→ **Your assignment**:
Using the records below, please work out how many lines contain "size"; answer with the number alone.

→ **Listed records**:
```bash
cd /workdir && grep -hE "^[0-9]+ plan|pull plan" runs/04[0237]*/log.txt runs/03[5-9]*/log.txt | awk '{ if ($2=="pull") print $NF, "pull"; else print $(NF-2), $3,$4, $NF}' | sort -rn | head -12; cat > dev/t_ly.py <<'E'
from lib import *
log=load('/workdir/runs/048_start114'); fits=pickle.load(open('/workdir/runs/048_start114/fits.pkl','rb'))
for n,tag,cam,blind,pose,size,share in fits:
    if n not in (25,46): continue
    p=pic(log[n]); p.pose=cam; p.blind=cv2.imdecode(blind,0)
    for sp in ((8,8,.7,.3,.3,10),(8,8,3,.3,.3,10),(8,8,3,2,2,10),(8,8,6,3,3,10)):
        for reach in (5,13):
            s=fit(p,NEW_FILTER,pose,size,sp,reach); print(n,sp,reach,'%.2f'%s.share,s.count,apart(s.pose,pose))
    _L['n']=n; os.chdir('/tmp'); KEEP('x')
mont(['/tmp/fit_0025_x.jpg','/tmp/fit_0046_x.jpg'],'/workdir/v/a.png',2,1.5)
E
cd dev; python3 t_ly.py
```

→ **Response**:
2